La scénographie ou l’art d’habiter ensemble.
Jean VILAR, directeur du TNP et fondateur du Festival d’Avignon en 1947, avait pour but de faire découvrir à tous (ouvriers, cadres, étudiants) le répertoire moderne et classique du théâtre. Pour que le public se sente à l’aise au théâtre et y accède plus facilement, jean Vilar y instaura de nouvelles mesures visant à faire naître la notion de fête et de cérémonie. Ainsi, l’architecte scénographe en charge de la construction des nouveaux théâtres, donna aux spectateurs la possibilité d’habiter une série d’espaces : hall d’entrée, cafétéria, librairie, salle. Mais qu’en est-il de la scène ? Cet immense plateau dans lequel rien n’a été installé. Ne s’agit-il pas d’un oubli ? D’un manque de budget ? Qui habite ce lieu ? Et voilà qu’un homme et une femme traversent cet espace vide. Peter Brook, définit ainsi la base de l’acte théâtral et répond en partie à la question : ce sont les acteurs.
Passons-donc le cadre de scène. A jardin et à cour, une série d’équipements permettent d’actionner les rideaux, les toiles peintes, les projecteurs. Des hommes en noirs disparaissent furtivement au moment d’écrire ces lignes. Coulisses, cintres, dessous, les machinistes sont à l’oeuvre, Ils habitent ces lieux sombres. “Deus rex machina” n’a qu’à bien se tenir. Toute cette machinerie a été soigneusement cachée au spectateur qui attend toujours son rendez-vous, bien installé sur ses fauteuils de velours rouge; il se sent progressivement un peu chez lui. Il est prêt à montrer à ses voisins qu’il pourra supporter trahison, meurtres et passions, qu’il pourra s’émouvoir devant nos deux tourtereaux se promettant la lune.
Jean Genet demanda un jour à des acteurs en répétions :
– « pourquoi marchez-vous normalement sur scène ? au théâtre vous n’allez nulle part ! »
Voilà bien la difficile tache du scénographe de transformer un nulle part en possible référent, d’extraire d’un espace vide un espace cohérent, de représenter un lieu de rendez-vous, d’offrir au comédien un habitat vraisemblable pour notre spectateur (presque endormi). Mais le rideau se lève enfin. Nos deux amoureux transis ont une heure et demie pour parcourir quinze mètres soit quatre vingt-dix minutes pour se rencontrer, se disputer, se retrouver, s’aimer. Le spectateur sursaute et se demande ce que font ces gens dans son salon? successivement intrigué, amusé, intéressé, il s’aperçoit vite que plongé dans le noir , on ne le voit pas et paradoxalement, il se sent lui aussi un peu sur la scène et qu’en purgeant ses émotions il est heureux.
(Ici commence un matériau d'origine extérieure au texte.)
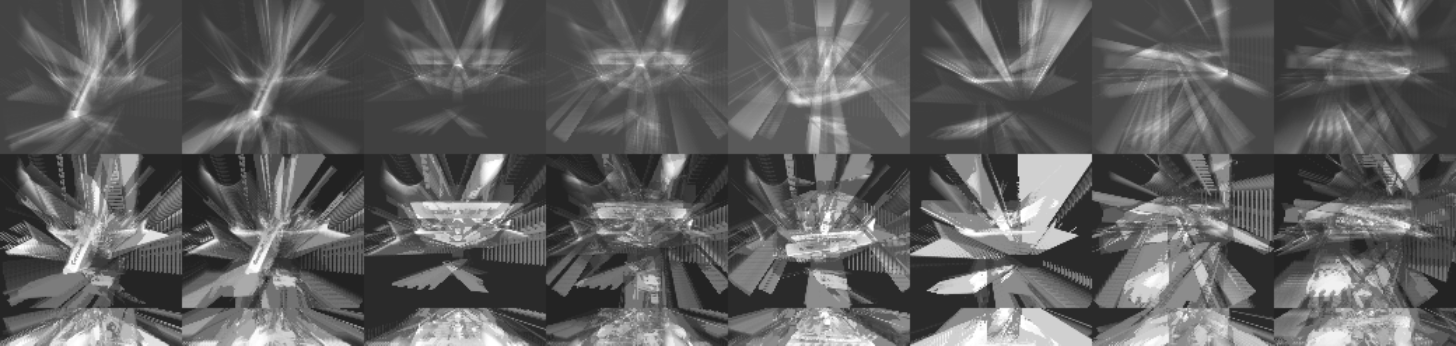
C’est ici que la fonction précise des espaces donnés rencontre historiquement le besoin de modéliser non pas seulement la scène, mais l’ensemble du théâtre pour habiter et partager l’action dramatique.
Mais déjà le rideau tombe. Il est tard. La servante éclaire l’espace vide. Nos deux amoureux y cherchent en vain un lieu de rendez-vous. Où aller ? Une chambre, une grange, un bar ? S’allonger par terre?… laissons les décider, on verra ça demain soir autour de 20h30 quand tout le monde sera là.